Not in the main front rotation, so click the link so they know you care :).

ExtremeSkins Fan View: Now You Know

By Arthur Mills

ExtremeSkins.com

Posted: September 12, 2009

Seeing is not believing. I know this because after the Redskins beat the Giants 31-10 in New York every single person in the know will talk about the Giants and what happened to them to make what’s about to happen to them possible.

Analysts will discuss the lack of legitimate receiving threat allowing the Redskins to focus on the Giants running game as giving the Redskins an “unexpected” advantage.

The transition to a new defensive coordinator is the cause, surely.

No one will be quite sure of what they just saw.

Except us.

For most of 20 years the only times the Redskins have been any good with any consistency have been when things are darkest. Start 0-5 with a coach the players hated. Turn it around, kinda, sorta. Five in a row or we don’t go. We miss you Sean Taylor.

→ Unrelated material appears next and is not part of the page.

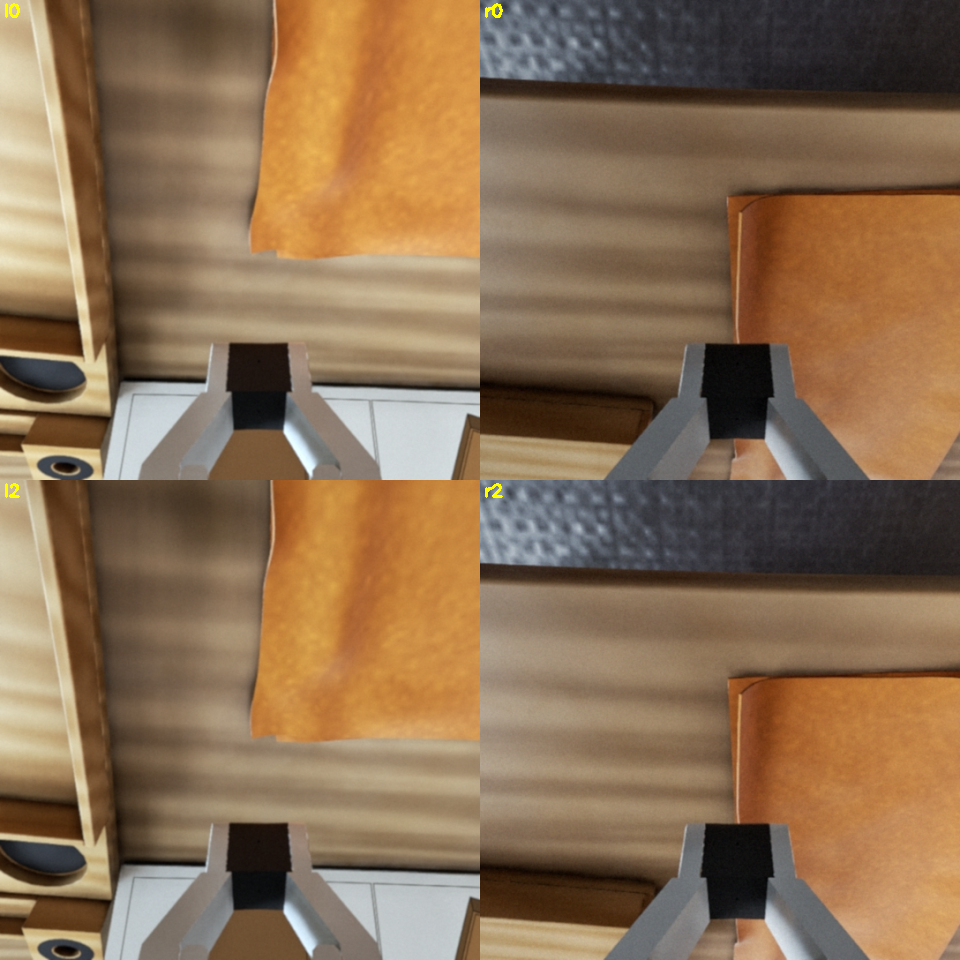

Mostly we’ve been left searching for an arrival point for this team when we know with absolute certainty they are no longer mostly mediocre, sometimes sorry and infrequently mildly above average.

We’ve peered through smoke signals of successful portions of seasons to believe it’ll happen the subsequent one. We’ve learned optimism is never expectation. We came close to letting it all out last year as Dan Snyder yelled, “Yeah, 4-1. In Dallas. In Philly.”

We’ve waited for a team with so many great, top-level parts to become a great, top-level team. Incorrectly we’ve assumed we’d see a progression over time of a team coming together, emerging into something good and growing into something great.

After the Giants get run out of the Meadowlands by the Washington Redskins, when you see every single person in the world talking about the Giants, remember what you see here and understand the last many, too many, demoralizing, frustrating, infuriating seasons have not been a process. They’ve been a bus ride.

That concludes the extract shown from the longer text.